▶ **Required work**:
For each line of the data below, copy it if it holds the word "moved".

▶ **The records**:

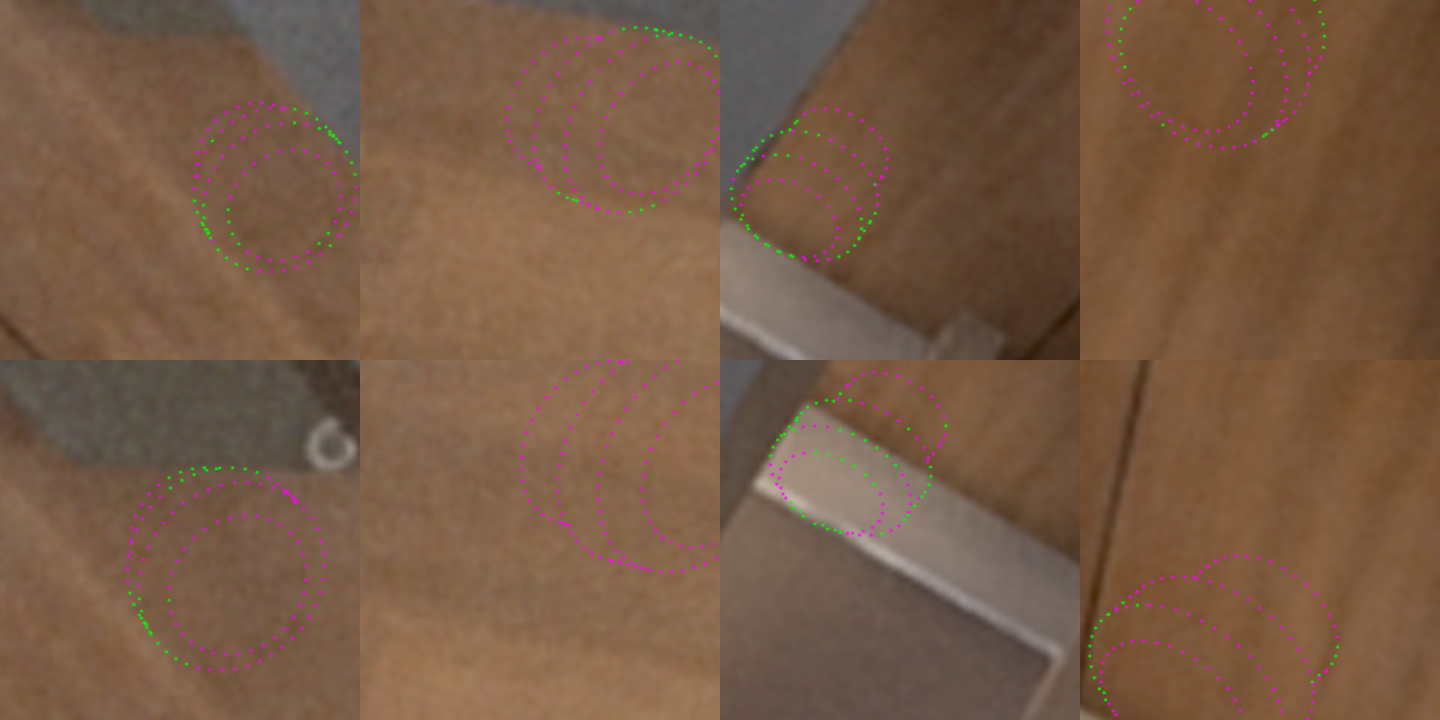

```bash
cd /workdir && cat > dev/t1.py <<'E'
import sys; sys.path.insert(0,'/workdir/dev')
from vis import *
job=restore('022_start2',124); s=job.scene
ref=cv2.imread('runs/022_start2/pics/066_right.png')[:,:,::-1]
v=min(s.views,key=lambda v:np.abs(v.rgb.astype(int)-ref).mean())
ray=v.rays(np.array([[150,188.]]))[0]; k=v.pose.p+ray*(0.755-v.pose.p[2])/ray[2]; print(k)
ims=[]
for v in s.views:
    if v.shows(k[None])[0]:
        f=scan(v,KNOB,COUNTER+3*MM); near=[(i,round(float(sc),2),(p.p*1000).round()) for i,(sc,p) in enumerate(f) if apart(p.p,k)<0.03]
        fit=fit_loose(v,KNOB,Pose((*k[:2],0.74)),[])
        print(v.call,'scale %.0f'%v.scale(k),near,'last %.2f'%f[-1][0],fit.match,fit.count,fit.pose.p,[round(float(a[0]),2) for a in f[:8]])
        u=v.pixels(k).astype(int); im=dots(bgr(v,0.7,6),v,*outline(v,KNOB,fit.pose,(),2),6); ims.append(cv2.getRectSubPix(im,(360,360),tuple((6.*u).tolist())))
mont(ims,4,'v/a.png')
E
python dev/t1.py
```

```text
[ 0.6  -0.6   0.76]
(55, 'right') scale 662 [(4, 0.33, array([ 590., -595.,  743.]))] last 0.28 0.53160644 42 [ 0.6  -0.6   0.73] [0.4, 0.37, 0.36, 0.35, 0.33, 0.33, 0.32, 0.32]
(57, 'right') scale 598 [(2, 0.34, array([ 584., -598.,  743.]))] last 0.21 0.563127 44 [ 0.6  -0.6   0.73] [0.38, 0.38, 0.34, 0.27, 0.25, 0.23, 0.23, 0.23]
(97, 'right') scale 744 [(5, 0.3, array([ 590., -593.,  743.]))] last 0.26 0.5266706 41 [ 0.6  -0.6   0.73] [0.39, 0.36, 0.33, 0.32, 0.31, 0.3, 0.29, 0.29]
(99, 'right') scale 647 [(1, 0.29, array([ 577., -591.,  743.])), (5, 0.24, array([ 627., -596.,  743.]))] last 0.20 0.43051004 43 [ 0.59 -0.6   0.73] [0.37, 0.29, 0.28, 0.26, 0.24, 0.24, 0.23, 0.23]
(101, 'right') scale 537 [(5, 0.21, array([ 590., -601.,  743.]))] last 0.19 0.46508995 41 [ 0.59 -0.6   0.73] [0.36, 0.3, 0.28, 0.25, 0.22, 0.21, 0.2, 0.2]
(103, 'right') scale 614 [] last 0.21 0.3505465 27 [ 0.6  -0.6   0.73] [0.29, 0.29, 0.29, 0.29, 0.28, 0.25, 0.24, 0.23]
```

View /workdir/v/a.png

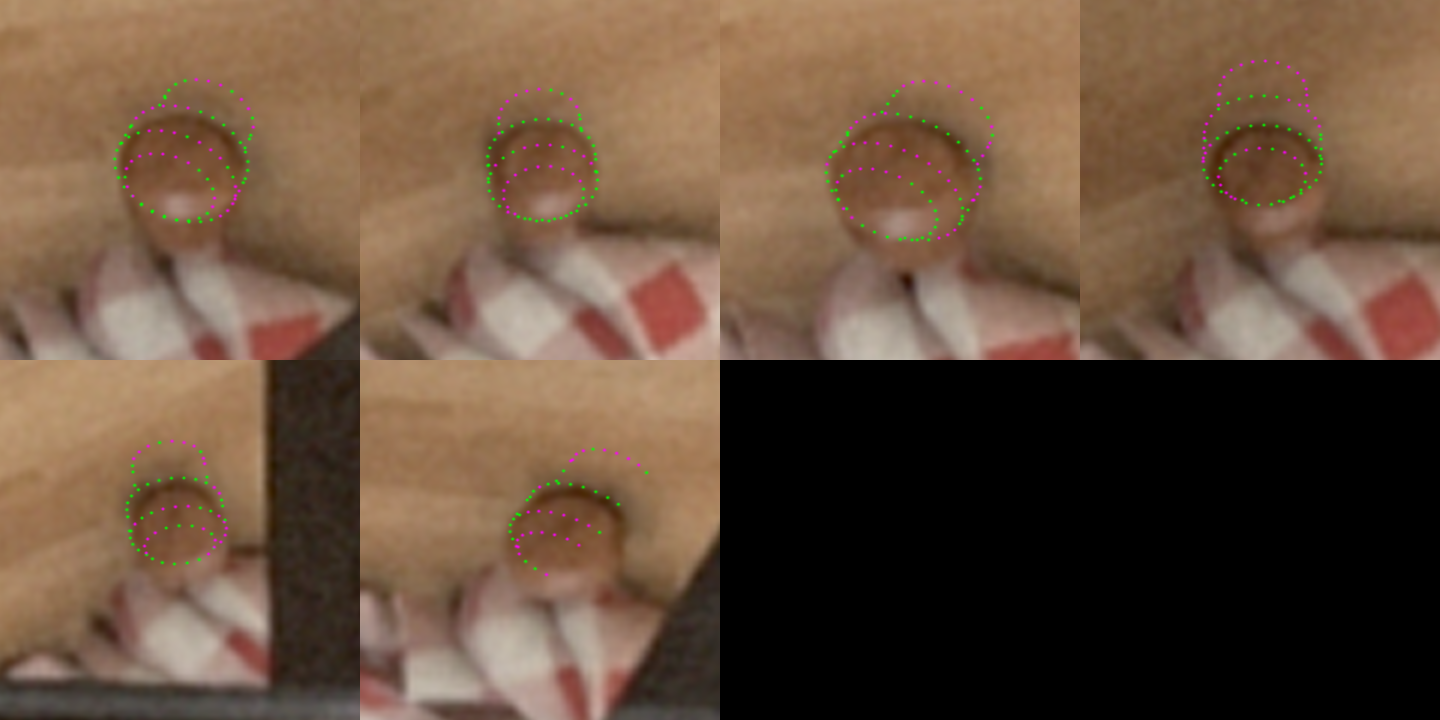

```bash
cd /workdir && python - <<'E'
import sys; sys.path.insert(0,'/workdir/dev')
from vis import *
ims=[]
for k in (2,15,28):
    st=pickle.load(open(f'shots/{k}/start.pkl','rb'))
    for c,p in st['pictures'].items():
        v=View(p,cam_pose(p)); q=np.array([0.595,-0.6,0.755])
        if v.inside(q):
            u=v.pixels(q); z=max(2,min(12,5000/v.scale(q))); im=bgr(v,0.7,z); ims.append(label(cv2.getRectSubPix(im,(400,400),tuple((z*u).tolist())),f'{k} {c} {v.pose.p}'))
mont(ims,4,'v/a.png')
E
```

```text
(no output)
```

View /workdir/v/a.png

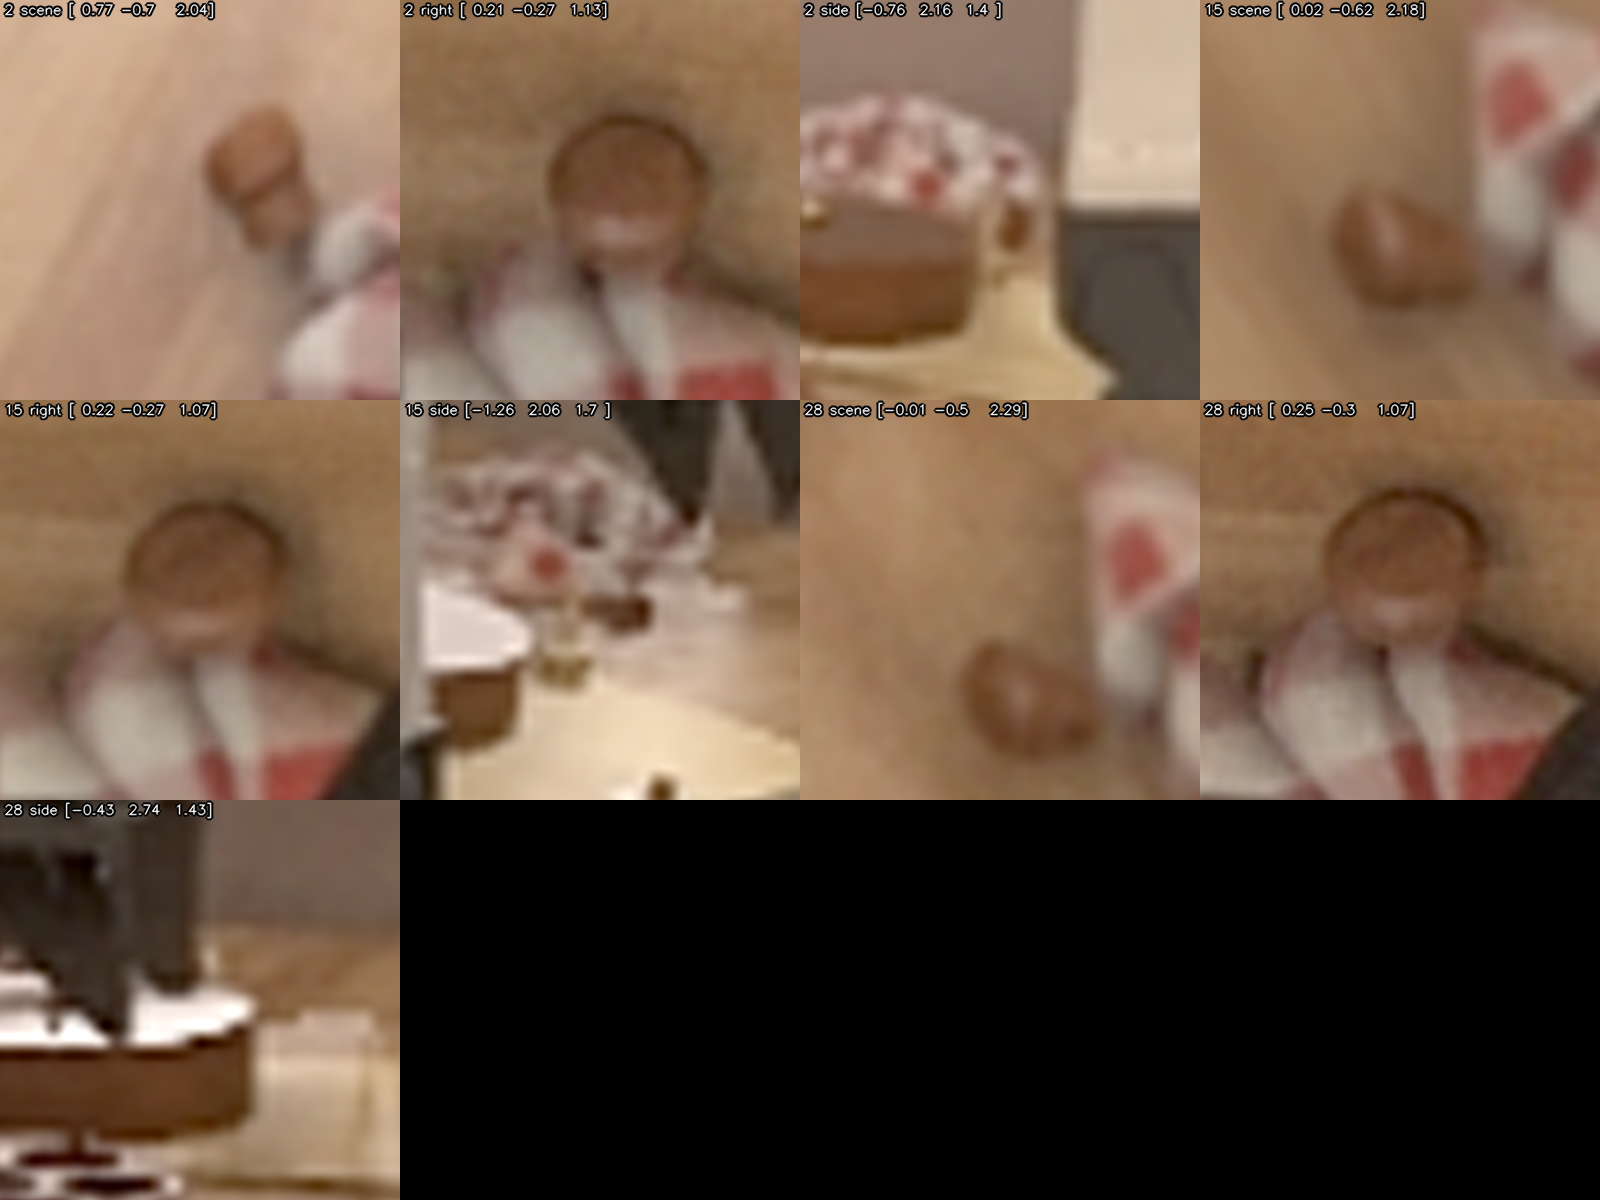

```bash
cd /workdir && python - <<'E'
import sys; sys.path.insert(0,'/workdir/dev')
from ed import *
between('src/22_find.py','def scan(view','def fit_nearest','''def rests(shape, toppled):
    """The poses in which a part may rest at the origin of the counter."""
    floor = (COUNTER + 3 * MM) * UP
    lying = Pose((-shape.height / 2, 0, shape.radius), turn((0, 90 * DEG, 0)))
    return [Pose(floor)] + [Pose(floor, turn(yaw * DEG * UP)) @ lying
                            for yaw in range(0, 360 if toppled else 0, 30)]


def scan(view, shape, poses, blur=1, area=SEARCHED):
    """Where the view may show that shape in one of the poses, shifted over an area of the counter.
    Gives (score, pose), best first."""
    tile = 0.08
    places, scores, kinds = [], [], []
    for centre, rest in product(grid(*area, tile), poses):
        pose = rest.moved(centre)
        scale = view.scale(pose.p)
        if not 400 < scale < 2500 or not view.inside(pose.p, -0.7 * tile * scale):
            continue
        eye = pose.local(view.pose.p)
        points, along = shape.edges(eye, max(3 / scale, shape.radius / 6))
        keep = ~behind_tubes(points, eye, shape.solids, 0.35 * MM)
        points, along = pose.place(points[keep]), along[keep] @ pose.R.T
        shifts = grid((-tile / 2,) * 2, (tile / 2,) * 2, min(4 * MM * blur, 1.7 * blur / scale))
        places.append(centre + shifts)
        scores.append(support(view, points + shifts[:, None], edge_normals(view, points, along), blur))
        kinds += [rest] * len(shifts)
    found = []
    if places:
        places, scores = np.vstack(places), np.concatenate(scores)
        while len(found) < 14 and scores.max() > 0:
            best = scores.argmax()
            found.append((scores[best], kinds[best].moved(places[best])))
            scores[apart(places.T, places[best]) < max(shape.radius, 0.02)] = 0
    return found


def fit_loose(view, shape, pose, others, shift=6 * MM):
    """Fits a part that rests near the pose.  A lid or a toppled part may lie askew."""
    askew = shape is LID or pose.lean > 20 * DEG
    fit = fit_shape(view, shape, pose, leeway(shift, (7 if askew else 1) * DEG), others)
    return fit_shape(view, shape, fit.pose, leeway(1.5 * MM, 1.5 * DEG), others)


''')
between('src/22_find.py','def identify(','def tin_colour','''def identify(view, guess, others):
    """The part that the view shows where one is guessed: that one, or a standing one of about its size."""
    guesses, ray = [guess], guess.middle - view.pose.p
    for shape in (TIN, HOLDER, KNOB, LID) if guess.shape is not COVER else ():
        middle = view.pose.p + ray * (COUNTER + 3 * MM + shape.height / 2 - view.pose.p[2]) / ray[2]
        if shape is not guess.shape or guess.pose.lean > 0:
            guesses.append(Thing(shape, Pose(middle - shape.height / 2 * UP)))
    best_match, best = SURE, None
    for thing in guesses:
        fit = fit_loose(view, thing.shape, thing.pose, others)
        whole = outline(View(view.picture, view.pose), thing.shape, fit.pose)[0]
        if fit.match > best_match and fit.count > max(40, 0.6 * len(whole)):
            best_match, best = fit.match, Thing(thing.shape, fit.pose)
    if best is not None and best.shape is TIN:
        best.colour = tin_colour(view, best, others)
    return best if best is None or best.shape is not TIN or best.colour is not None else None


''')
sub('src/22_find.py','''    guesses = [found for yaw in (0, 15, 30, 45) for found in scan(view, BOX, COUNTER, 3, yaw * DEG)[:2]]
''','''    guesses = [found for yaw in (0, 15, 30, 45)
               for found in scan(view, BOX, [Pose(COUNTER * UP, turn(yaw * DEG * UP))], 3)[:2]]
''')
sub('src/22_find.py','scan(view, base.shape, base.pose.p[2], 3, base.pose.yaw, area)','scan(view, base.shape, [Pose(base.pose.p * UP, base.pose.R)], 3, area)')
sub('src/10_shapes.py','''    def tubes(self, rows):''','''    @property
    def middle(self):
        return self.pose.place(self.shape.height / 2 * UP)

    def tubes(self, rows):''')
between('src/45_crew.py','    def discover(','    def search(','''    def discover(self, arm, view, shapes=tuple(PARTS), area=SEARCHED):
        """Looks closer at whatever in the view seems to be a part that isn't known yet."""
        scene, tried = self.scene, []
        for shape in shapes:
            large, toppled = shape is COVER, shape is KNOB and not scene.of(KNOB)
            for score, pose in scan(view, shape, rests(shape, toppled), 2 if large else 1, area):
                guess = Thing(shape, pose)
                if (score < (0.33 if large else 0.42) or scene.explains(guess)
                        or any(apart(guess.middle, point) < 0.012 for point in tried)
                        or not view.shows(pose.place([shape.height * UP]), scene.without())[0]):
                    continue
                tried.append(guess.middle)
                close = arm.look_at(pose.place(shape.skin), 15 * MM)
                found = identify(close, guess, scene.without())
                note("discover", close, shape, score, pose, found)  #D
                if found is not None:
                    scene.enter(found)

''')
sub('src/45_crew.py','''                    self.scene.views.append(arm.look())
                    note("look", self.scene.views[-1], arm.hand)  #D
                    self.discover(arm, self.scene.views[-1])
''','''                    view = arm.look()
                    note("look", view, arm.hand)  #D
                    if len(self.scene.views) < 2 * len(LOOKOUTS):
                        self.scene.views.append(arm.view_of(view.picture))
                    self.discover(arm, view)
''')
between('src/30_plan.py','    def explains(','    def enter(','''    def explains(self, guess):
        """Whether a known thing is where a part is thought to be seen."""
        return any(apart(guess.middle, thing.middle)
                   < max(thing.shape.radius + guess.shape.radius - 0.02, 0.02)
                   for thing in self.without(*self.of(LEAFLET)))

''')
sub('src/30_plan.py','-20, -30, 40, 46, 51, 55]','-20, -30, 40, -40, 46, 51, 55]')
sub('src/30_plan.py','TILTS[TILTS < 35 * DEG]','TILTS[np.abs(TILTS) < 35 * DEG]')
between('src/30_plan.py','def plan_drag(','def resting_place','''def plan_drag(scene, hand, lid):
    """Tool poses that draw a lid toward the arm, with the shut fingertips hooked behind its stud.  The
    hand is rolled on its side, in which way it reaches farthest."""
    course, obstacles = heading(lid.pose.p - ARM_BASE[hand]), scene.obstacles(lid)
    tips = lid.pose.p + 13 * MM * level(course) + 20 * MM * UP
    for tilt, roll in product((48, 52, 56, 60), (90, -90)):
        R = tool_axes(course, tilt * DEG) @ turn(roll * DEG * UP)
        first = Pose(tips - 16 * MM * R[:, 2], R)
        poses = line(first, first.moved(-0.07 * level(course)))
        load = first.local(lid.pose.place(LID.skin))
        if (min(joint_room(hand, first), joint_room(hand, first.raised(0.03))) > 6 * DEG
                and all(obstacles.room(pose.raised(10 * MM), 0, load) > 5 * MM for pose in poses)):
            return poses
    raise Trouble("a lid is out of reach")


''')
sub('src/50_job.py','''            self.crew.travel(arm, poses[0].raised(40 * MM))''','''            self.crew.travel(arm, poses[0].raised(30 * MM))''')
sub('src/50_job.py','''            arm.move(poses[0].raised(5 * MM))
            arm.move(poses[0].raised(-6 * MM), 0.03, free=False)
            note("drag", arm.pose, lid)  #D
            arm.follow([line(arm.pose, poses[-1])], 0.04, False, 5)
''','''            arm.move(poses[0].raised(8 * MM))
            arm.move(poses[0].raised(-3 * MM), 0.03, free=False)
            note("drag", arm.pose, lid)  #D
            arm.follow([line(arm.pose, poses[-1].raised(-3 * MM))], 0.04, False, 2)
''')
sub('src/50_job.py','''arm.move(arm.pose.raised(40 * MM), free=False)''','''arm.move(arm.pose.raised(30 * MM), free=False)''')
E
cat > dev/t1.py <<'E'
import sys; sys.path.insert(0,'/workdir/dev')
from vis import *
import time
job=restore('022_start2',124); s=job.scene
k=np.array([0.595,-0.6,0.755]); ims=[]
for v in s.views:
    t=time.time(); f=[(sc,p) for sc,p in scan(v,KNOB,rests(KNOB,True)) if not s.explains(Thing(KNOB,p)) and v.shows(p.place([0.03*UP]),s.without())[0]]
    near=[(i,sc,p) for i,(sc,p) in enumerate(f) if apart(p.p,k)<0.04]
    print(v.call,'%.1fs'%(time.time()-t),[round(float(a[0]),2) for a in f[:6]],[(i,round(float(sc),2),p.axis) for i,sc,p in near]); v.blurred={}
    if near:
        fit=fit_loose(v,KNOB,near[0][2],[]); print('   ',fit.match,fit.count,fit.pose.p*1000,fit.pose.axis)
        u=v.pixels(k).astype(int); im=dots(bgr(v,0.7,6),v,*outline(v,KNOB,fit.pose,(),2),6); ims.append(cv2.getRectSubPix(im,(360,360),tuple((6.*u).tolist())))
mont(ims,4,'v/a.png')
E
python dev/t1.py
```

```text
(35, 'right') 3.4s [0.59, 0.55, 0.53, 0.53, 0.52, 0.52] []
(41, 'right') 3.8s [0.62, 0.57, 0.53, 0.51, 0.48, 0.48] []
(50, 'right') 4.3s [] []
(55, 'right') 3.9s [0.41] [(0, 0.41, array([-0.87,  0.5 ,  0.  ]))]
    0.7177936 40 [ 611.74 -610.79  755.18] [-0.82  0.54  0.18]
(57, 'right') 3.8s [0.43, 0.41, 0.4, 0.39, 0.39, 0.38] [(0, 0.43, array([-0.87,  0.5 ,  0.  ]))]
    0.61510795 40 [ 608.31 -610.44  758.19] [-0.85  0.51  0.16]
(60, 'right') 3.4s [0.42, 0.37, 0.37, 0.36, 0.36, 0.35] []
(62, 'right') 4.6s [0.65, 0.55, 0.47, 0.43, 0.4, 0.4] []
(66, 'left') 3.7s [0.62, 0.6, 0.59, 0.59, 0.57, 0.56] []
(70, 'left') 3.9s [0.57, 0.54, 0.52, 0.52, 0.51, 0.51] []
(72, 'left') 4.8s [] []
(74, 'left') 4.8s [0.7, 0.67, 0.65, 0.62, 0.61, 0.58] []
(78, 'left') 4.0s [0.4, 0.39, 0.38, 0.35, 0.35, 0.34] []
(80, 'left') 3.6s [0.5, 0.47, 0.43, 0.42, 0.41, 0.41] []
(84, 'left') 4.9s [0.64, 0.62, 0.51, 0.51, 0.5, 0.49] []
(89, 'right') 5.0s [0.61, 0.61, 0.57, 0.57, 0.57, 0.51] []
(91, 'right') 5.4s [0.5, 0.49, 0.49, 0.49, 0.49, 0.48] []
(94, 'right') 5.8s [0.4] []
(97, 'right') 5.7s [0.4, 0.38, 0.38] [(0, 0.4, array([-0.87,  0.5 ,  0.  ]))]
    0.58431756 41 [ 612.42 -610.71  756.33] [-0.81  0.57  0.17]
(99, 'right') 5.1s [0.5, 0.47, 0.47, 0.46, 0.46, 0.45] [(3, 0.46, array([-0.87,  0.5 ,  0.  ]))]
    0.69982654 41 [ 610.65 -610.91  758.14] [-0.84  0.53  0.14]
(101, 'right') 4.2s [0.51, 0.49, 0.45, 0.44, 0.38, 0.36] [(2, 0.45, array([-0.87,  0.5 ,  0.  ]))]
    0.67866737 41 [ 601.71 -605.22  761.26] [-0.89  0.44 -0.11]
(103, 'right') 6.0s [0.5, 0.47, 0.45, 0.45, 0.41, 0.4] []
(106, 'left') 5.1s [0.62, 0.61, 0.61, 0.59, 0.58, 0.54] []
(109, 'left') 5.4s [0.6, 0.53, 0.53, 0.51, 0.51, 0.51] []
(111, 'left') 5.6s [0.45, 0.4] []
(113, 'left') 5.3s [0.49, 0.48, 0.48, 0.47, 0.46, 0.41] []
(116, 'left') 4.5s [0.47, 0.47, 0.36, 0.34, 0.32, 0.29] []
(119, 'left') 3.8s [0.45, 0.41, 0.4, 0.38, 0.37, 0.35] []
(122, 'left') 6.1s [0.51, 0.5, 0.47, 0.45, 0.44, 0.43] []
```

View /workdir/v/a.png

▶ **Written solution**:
        pose = rest.moved(centre)
            found.append((scores[best], kinds[best].moved(places[best])))
        poses = line(first, first.moved(-0.07 * level(course)))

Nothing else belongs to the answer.